Piero della Francesca
La Résurrection
1463-1465, x 200 cm, Borgo Sansepolcro, Palais Communal
Piero della Francesca (1412-1492) incarne la lisière entre le Moyen-Age finissant et la Renaissance qui inaugure la peinture moderne. Chacune de ses toiles est saisissante en ce qu’elle appartient à la fois à ces deux mondes, tout en portant la trace d’un style singulier, où la majesté rivalise avec la grâce et le mystère.
Fresque peinte en 1463-1465, cette résurrection s’impose aujourd’hui au visiteur lorsqu’il la découvre dans la grande salle du Palais Communal de Borgo San Sepolcro, ville natale du peintre. Au centre de la composition, le corps du Christ grandeur nature fait face frontalement au spectateur, en le regardant avec des yeux sombres, sans émotion particulière. Jésus émerge verticalement du tombeau horizontal, sur lequel il prend appui avec résolution. Il est ressuscité, il est vraiment ressuscité, ce cri de victoire s’incarne dans ce grand corps athlétique, qui se dresse tel un Apollon de l’Antiquité gréco-romaine, la bannière de la résurrection à la main. Le Saint Sépulcre est traité lui aussi sur le modèle antique du sarcophage, orné d’un panneau de marbre vert. La révélation chrétienne s’inscrit dans une histoire qui assume l’héritage gréco-romain en lui donnant tout son sens.
Dans le registre inférieur, se tiennent les gardes plongés dans le sommeil, aux yeux fermés, au corps repliés sur eux-mêmes. Par opposition à la couleur radieuse du vêtement du Christ, leurs tenues sont ternes et sombres. Et le paysage en arrière plan porte la trace symbolique, dans les arbres sans feuille de gauche comme dans les feuillages nouveaux marquant le printemps qui vient à droite, de cette résurrection qui s’accorde au rythme périodique de la nature.
Le sang coule de la blessure qu’on voit sur le côté droit du Christ, sur ses mains et ses pieds, mais ce sont sans doute davantage des marques de traversée victorieuse de la mort, que des stigmates de douleur.

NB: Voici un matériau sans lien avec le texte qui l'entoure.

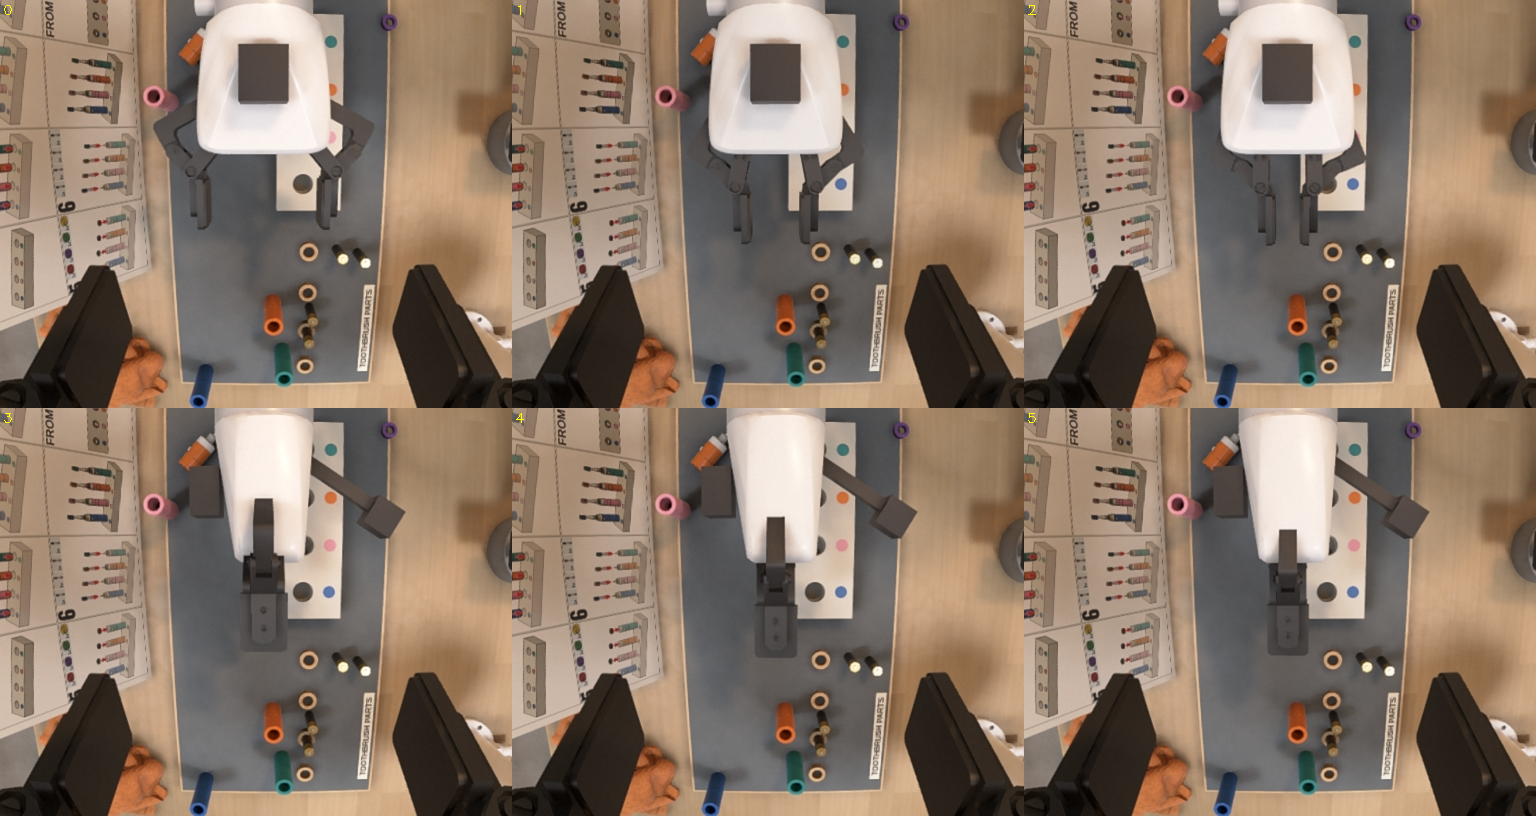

C’est Albert Camus qui a le mieux condensé la puissance de vie de cette œuvre, découverte lors d’un voyage en Toscane en 1937 : « Au sortir du tombeau, le Christ ressuscitant de Piero della Francesca n’a pas un regard d’homme. Rien d’heureux n’est peint sur son visage - mais seulement une grandeur farouche et sans âme, que je ne puis m’empêcher de prendre pour une résolution à vivre » (« Le désert », Noces).